Did Thanksgiving creep up on you this year like it did to me?  I felt like it was just sort of hanging out there, lurking in the corners, and then after all the drama we’ve had around here with the hurricane and then the Nor’easter it waited until just the right moment to pounce on me, “Ta DAH!  Remember me?  It’s holiday season again!”  (kinda sorta like we used to hide and then jump out of the dark shadows to scare the pants off of my younger siblings when we babysat them).  So, if you’re still pulling together that menu for tomorrow and are looking for colorful side dishes for that holiday table, here’s the recipe for Spiced Sweet Potatoes with Candied Pecans I came up with last year when I was invited to a potluck holiday dinner.

Sweet Potato Pancakes

This vegetable side is a combination of savory with a mild sweetness and hints of citrus and spice so that it balances out all the other foods that you might have on your table.  By using chicken stock to make the mixture creamy, I also limited the amount of butter that I put in the mashed up potatoes, keeping the dairy indulgence for the regular spuds or another helping of pie.  It is easy to transport to a potluck holiday dinner and can be made in advance and reheated just before serving it.  One of the best parts of this dish, too, is that the leftovers can be used to make these Sweet Potato Pancakes for breakfast the morning after Thanksgiving.  I might have to make a batch of this just so that I can have the extras to do just that.

Sweet Potatoes

Spiced Sweet Potatoes with Candied Pecans

Prep Time: 1 hour, more or less

Serving Size: 8-10 (see what to do with the leftovers)


4 large Sweet Potatoes

1/2 c. Chicken Stock, warmed up

3 Tbsp. unsalted Butter

1 Tbsp. Orange Zest

1/2 Orange, juiced

2 tsp. Chinese 5-Spice Powder

1/4 tsp. ground Ginger

1/2 tsp. Salt

1 pinch Black Pepper

Candied Pecans for garnish (recipe below)

1/2 c. Pecan halves

1 Tbsp. Maple Syrup

1/4 tsp. Salt


Peel the sweet potatoes and cut in to large chunks.  Place in a large pot of cold water and bring to a boil.  Turn the heat down, allow the water to simmer, and cook the potatoes through until they are tender.  You can also cook the potatoes in the microwave until tender, if you prefer.

Cooked Potatoes

With a fork or potato masher, smash up the potatoes until they are relatively smooth with almost no lumps.  Pour in the chicken stock and stir to combine with the potatoes.  Then, mix in the butter, one tablespoon at a time, making sure that the butter is fully incorporated.
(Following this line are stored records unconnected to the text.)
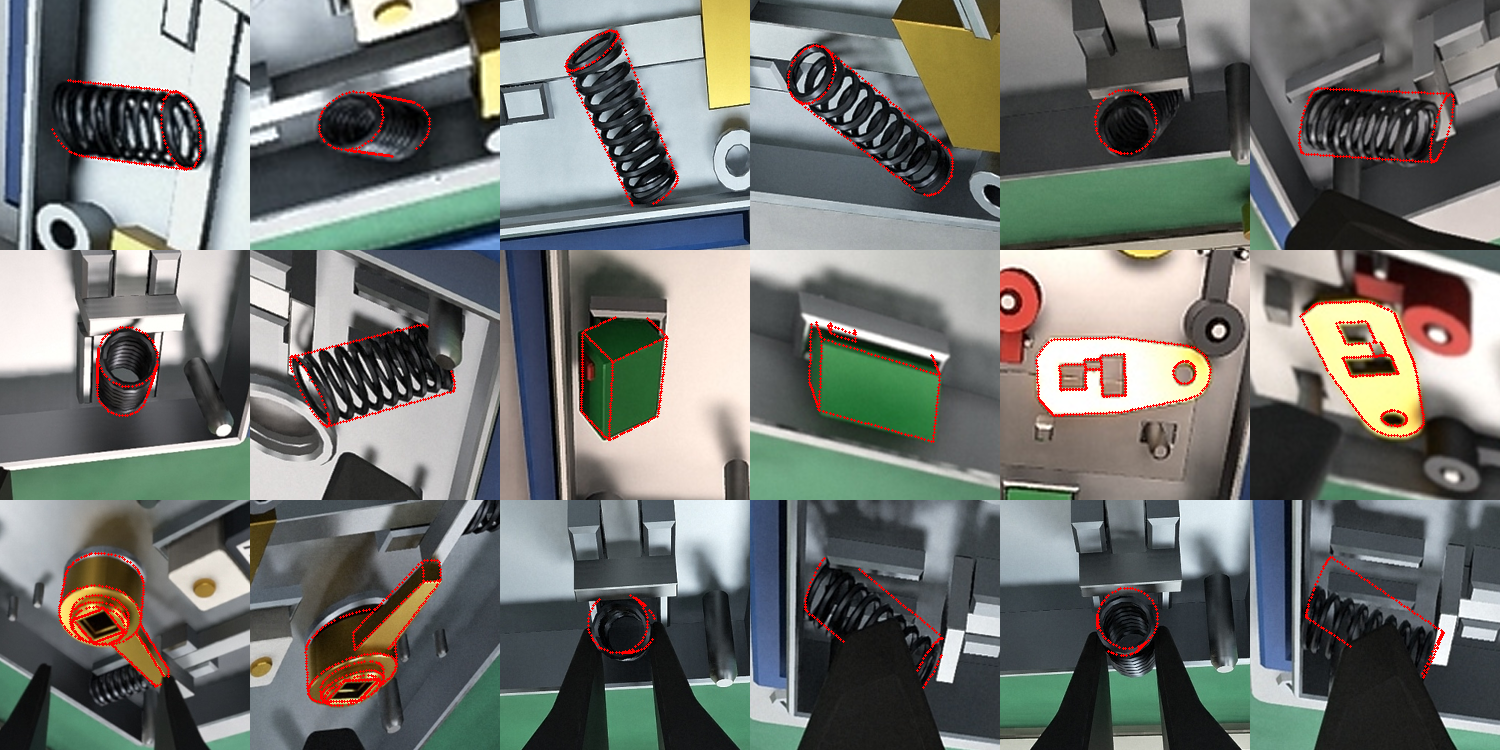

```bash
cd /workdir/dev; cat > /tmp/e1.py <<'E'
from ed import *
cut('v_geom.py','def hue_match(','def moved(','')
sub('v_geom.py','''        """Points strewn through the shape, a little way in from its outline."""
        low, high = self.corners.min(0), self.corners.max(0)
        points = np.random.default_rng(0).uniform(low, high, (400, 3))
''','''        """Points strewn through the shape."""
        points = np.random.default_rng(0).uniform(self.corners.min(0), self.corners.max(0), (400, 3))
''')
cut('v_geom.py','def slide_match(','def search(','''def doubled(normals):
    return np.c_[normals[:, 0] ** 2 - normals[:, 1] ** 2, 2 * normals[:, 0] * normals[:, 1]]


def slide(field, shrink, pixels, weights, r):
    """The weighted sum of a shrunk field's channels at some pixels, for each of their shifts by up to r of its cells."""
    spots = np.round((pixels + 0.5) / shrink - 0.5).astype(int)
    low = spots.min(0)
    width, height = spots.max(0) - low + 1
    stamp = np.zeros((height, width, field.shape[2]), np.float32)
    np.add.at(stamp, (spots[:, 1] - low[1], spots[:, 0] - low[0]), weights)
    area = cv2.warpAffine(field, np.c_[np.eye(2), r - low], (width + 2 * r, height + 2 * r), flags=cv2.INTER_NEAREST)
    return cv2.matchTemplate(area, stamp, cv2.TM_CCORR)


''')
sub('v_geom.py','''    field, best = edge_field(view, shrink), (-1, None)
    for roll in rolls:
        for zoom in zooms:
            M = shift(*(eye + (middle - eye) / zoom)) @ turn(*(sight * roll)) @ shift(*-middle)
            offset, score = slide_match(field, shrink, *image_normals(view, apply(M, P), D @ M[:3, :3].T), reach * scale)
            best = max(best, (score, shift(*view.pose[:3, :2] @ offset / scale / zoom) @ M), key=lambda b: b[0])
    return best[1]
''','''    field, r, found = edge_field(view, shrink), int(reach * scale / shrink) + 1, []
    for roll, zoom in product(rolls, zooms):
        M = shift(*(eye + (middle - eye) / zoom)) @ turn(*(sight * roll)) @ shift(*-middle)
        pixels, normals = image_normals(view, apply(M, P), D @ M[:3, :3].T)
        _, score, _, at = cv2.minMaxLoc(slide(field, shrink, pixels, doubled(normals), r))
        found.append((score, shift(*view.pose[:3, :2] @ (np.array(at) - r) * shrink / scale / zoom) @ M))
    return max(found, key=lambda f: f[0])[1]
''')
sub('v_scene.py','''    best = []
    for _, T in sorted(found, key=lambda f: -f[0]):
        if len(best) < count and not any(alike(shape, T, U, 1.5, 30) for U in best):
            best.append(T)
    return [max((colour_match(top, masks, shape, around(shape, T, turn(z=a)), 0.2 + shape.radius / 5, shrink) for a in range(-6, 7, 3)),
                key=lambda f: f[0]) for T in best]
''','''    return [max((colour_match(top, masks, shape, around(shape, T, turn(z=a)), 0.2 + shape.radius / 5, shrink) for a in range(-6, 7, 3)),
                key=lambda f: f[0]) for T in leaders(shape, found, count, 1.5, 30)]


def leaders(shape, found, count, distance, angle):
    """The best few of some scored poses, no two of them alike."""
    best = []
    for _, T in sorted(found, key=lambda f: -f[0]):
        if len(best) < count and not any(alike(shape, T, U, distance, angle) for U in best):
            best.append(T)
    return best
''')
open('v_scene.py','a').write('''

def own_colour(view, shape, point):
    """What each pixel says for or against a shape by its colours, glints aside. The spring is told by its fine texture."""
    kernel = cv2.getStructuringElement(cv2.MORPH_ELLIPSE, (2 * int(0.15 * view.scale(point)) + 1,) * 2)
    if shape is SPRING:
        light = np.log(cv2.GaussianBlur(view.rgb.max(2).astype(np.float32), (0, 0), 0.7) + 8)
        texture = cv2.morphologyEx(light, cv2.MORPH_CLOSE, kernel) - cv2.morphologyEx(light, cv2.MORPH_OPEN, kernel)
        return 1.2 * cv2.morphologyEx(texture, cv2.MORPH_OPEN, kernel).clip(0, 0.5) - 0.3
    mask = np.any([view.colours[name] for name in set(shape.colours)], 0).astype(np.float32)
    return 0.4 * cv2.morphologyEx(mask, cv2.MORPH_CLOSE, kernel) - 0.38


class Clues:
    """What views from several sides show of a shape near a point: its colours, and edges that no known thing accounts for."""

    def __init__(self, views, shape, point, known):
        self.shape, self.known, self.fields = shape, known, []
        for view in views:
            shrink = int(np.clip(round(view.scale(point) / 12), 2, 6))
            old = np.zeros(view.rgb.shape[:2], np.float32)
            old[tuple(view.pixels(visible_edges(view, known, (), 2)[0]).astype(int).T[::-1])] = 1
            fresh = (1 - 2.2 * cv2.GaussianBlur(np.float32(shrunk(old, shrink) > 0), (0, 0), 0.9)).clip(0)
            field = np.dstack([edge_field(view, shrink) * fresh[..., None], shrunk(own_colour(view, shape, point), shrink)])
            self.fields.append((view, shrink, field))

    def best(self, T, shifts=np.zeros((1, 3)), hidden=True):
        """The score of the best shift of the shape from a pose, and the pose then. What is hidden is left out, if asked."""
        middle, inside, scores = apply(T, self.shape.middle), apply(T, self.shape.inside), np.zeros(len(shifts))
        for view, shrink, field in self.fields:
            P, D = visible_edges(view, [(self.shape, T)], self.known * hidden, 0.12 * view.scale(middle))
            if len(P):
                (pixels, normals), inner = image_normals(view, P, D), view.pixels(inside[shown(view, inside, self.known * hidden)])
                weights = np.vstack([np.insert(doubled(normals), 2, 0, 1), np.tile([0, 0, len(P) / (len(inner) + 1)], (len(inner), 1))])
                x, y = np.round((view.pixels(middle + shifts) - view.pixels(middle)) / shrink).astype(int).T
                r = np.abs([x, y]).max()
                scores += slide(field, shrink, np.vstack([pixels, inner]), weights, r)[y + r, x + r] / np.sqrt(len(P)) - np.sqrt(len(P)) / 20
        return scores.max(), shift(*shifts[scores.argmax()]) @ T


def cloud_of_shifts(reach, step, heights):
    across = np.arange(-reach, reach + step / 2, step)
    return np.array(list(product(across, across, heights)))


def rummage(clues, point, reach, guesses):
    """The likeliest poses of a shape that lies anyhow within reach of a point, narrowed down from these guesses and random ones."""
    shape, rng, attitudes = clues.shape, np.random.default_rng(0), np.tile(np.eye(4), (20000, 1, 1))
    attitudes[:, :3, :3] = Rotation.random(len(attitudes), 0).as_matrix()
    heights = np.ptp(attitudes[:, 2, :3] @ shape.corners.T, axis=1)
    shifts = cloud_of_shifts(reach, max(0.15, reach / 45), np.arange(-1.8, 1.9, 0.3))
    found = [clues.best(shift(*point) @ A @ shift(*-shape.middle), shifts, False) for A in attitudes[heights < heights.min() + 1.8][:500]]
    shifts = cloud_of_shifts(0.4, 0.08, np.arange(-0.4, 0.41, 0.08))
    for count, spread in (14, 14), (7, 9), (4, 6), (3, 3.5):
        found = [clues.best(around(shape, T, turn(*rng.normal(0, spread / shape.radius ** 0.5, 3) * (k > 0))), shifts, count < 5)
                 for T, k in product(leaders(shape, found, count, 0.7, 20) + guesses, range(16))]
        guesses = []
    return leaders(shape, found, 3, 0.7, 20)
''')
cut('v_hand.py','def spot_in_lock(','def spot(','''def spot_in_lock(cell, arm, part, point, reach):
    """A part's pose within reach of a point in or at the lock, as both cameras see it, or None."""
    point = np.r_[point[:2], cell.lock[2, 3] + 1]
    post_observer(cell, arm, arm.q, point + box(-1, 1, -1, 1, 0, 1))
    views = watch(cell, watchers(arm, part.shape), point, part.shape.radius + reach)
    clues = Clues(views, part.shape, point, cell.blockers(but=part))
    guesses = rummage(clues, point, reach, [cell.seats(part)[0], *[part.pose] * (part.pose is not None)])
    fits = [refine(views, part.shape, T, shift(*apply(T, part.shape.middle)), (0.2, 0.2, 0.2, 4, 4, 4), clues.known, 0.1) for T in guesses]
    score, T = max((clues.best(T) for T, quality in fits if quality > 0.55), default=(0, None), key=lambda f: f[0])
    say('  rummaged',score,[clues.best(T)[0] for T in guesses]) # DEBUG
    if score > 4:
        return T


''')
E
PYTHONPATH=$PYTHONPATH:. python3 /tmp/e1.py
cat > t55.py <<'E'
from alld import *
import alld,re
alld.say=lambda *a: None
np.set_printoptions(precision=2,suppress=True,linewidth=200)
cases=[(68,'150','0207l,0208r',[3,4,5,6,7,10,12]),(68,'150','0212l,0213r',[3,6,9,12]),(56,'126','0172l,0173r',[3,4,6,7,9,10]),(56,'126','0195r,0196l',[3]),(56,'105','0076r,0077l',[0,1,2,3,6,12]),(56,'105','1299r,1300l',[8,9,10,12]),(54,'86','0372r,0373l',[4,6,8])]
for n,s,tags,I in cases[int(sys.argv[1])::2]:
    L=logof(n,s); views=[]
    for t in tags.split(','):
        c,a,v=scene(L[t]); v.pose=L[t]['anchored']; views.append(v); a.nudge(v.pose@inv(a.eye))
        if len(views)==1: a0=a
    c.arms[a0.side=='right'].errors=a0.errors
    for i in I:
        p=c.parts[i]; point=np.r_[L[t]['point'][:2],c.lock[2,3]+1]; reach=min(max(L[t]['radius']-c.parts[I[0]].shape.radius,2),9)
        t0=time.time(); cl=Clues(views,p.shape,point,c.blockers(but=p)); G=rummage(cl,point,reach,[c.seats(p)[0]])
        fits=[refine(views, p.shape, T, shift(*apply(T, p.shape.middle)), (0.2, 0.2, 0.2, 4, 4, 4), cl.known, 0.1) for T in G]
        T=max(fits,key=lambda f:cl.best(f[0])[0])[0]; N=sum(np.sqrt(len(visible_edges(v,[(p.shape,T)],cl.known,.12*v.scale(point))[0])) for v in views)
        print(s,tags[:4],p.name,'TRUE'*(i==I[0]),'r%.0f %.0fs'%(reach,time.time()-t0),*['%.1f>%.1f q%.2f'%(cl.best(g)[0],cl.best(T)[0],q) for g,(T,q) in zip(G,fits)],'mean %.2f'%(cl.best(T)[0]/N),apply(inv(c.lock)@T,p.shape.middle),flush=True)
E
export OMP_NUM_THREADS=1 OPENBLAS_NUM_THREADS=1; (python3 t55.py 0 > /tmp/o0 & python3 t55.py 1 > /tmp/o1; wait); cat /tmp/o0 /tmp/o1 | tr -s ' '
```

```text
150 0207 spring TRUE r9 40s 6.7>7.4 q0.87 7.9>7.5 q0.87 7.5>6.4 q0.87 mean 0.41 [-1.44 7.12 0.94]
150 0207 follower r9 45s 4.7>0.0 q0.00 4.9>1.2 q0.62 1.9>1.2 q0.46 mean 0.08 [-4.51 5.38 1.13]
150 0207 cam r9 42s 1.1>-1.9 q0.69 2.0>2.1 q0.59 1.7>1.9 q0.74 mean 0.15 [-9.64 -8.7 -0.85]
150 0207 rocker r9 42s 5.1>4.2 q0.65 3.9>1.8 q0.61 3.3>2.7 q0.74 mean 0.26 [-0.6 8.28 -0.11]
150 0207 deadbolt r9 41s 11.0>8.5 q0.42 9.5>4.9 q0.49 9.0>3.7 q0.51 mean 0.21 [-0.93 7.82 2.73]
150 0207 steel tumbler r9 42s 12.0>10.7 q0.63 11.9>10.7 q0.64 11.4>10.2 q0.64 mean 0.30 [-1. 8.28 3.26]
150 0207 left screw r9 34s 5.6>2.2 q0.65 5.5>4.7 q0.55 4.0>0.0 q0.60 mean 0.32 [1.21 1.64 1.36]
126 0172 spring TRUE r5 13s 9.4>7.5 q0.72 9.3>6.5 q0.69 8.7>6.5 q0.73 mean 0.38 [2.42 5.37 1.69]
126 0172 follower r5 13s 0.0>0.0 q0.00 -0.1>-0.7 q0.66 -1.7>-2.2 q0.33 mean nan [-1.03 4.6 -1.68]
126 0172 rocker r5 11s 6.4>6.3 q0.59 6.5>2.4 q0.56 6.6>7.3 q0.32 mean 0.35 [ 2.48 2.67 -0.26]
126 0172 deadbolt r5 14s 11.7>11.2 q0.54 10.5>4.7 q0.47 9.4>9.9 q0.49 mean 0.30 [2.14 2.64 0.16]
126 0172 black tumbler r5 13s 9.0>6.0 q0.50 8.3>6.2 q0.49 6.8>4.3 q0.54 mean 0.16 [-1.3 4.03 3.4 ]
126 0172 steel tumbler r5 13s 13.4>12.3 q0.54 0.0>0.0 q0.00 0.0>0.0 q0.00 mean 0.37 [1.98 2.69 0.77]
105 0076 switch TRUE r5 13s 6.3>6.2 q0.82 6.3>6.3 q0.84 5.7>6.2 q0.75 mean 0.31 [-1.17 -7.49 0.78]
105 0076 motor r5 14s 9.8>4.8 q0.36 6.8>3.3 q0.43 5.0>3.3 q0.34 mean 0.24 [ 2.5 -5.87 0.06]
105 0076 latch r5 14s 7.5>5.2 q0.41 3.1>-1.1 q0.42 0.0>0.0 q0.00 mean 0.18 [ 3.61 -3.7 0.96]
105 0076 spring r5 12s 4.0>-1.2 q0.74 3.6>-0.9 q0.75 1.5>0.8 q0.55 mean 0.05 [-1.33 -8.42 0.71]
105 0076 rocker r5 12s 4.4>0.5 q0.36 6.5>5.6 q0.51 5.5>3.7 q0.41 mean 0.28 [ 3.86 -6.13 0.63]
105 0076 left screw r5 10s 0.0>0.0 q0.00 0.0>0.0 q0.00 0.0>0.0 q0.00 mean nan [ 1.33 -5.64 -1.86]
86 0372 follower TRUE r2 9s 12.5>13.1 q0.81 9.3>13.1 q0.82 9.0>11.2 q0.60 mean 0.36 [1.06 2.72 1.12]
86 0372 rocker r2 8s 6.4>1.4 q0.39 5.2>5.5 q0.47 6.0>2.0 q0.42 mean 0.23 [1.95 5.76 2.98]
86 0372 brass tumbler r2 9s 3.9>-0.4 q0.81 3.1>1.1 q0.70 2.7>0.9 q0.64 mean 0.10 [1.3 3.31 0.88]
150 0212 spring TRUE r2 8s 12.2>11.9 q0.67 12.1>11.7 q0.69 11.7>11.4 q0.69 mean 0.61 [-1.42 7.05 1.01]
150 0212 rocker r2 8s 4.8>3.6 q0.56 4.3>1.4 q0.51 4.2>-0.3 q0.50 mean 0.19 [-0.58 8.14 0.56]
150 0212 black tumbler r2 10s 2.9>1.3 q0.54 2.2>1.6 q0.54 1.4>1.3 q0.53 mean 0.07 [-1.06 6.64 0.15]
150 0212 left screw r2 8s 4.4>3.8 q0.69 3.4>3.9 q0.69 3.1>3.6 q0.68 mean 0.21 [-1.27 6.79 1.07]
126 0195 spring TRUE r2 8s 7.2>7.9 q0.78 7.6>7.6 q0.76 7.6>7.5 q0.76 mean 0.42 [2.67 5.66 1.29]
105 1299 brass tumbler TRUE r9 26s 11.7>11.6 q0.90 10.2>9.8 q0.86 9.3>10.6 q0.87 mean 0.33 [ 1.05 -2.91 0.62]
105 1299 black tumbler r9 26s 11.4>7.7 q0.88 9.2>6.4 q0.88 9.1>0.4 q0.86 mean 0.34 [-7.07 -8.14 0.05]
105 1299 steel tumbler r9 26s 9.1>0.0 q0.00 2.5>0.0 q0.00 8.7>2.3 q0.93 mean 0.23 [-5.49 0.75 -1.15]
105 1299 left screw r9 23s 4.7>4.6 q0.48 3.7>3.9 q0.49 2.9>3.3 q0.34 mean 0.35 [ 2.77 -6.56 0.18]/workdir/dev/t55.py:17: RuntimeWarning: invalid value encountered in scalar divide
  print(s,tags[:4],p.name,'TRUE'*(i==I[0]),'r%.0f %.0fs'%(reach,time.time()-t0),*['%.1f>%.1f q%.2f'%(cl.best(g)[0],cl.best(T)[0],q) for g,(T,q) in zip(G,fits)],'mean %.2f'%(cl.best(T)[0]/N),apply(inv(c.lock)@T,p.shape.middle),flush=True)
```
Mashed Sweet Potatoes with Butter

Add the orange zest and juice, the spices, and the salt and pepper and mix well.  Taste.  Adjust the seasoning as necessary.  The flavor should be slightly citrusy, mildly creamy, and have a pleasant backnote of warmth and spice tones.

Mixed Sweet Potato Mash

Spread the potatoes evenly into a baking or serving dish.  This recipe made a good-sized portion of a sweet potato side dish plus some leftovers.  It can be made in advance and then reheated just before it is served.

Spiced Sweet Potatoes

Before serving it, decorate the top with the Candied Pecans.  Make a few extras to nibble on while waiting for the guests to arrive.

Spiced Sweet Potatoes with Candied Pecans

Candied Pecans

Prep Time: 5-10 minutes

Serving Size: 1/2 cup


1/2 c. Pecan halves

1 Tbsp. Maple Syrup

1/4 tsp. Salt


Place pecans in a non-stick skillet over medium heat.  Dry roast them for a couple of minutes until they just start to change color and become fragrant.  Toss them briefly to make sure that they pick up a bit of color on the other side as well.  Then, turn the heat down to medium-low and pour in the maple syrup.  It will bubble up.  Stir immediately with a wooden spoon to make sure that all the pecans are coated in the syrup, but don’t let them clump together.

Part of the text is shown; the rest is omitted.